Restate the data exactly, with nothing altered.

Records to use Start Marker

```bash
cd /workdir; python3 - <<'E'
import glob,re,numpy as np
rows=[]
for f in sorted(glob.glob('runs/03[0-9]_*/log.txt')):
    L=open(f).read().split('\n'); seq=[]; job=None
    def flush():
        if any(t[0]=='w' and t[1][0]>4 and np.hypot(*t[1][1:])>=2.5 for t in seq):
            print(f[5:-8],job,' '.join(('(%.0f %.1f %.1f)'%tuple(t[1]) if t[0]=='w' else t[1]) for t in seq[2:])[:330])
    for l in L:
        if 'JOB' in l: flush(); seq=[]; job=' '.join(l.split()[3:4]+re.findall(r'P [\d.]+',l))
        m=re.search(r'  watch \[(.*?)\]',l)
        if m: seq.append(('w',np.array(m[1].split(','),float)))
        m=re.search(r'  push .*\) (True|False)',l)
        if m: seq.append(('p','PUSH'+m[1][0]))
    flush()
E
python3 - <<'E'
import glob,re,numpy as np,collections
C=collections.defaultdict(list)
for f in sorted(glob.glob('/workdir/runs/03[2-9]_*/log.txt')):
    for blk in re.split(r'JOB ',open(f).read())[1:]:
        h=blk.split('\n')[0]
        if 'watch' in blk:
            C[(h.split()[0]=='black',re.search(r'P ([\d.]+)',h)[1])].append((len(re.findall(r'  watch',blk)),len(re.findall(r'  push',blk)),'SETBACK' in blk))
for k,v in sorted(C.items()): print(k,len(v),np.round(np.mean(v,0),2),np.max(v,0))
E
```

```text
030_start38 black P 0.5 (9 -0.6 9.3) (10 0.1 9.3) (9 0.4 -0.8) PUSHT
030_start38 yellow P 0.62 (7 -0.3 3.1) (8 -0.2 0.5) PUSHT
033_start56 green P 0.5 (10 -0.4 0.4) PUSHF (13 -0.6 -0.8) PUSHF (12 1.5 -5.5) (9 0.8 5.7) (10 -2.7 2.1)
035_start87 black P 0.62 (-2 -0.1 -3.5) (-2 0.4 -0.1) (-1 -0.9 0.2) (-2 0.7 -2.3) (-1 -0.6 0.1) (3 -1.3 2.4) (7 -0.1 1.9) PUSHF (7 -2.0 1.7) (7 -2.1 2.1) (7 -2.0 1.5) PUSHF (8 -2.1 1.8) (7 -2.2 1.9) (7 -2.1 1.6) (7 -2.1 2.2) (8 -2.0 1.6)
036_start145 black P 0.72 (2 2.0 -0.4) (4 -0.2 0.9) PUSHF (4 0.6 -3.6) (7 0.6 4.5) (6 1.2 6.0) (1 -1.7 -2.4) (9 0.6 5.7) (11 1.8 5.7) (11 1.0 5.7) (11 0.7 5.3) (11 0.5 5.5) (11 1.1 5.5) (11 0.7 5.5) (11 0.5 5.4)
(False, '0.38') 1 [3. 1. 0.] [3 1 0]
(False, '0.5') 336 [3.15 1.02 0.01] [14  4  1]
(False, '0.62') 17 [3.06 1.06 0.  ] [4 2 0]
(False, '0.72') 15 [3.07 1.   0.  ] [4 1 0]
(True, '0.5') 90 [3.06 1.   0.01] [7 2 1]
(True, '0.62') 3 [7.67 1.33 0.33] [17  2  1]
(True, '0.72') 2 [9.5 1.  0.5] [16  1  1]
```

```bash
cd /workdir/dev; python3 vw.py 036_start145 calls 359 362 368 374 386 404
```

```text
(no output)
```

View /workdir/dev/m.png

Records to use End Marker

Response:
```bash
cd /workdir; python3 - <<'E'
import glob,re,numpy as np
rows=[]
for f in sorted(glob.glob('runs/03[0-9]_*/log.txt')):
    L=open(f).read().split('\n'); seq=[]; job=None
    def flush():
        if any(t[0]=='w' and t[1][0]>4 and np.hypot(*t[1][1:])>=2.5 for t in seq):
            print(f[5:-8],job,' '.join(('(%.0f %.1f %.1f)'%tuple(t[1]) if t[0]=='w' else t[1]) for t in seq[2:])[:330])
    for l in L:
        if 'JOB' in l: flush(); seq=[]; job=' '.join(l.split()[3:4]+re.findall(r'P [\d.]+',l))
        m=re.search(r'  watch \[(.*?)\]',l)
        if m: seq.append(('w',np.array(m[1].split(','),float)))
        m=re.search(r'  push .*\) (True|False)',l)
        if m: seq.append(('p','PUSH'+m[1][0]))
    flush()
E
python3 - <<'E'
import glob,re,numpy as np,collections
C=collections.defaultdict(list)
for f in sorted(glob.glob('/workdir/runs/03[2-9]_*/log.txt')):
    for blk in re.split(r'JOB ',open(f).read())[1:]:
        h=blk.split('\n')[0]
        if 'watch' in blk:
            C[(h.split()[0]=='black',re.search(r'P ([\d.]+)',h)[1])].append((len(re.findall(r'  watch',blk)),len(re.findall(r'  push',blk)),'SETBACK' in blk))
for k,v in sorted(C.items()): print(k,len(v),np.round(np.mean(v,0),2),np.max(v,0))
E
```

```text
030_start38 black P 0.5 (9 -0.6 9.3) (10 0.1 9.3) (9 0.4 -0.8) PUSHT
030_start38 yellow P 0.62 (7 -0.3 3.1) (8 -0.2 0.5) PUSHT
033_start56 green P 0.5 (10 -0.4 0.4) PUSHF (13 -0.6 -0.8) PUSHF (12 1.5 -5.5) (9 0.8 5.7) (10 -2.7 2.1)
035_start87 black P 0.62 (-2 -0.1 -3.5) (-2 0.4 -0.1) (-1 -0.9 0.2) (-2 0.7 -2.3) (-1 -0.6 0.1) (3 -1.3 2.4) (7 -0.1 1.9) PUSHF (7 -2.0 1.7) (7 -2.1 2.1) (7 -2.0 1.5) PUSHF (8 -2.1 1.8) (7 -2.2 1.9) (7 -2.1 1.6) (7 -2.1 2.2) (8 -2.0 1.6)
036_start145 black P 0.72 (2 2.0 -0.4) (4 -0.2 0.9) PUSHF (4 0.6 -3.6) (7 0.6 4.5) (6 1.2 6.0) (1 -1.7 -2.4) (9 0.6 5.7) (11 1.8 5.7) (11 1.0 5.7) (11 0.7 5.3) (11 0.5 5.5) (11 1.1 5.5) (11 0.7 5.5) (11 0.5 5.4)
(False, '0.38') 1 [3. 1. 0.] [3 1 0]
(False, '0.5') 336 [3.15 1.02 0.01] [14  4  1]
(False, '0.62') 17 [3.06 1.06 0.  ] [4 2 0]
(False, '0.72') 15 [3.07 1.   0.  ] [4 1 0]
(True, '0.5') 90 [3.06 1.   0.01] [7 2 1]
(True, '0.62') 3 [7.67 1.33 0.33] [17  2  1]
(True, '0.72') 2 [9.5 1.  0.5] [16  1  1]
```

```bash
cd /workdir/dev; python3 vw.py 036_start145 calls 359 362 368 374 386 404
```

```text
(no output)
```

View /workdir/dev/m.png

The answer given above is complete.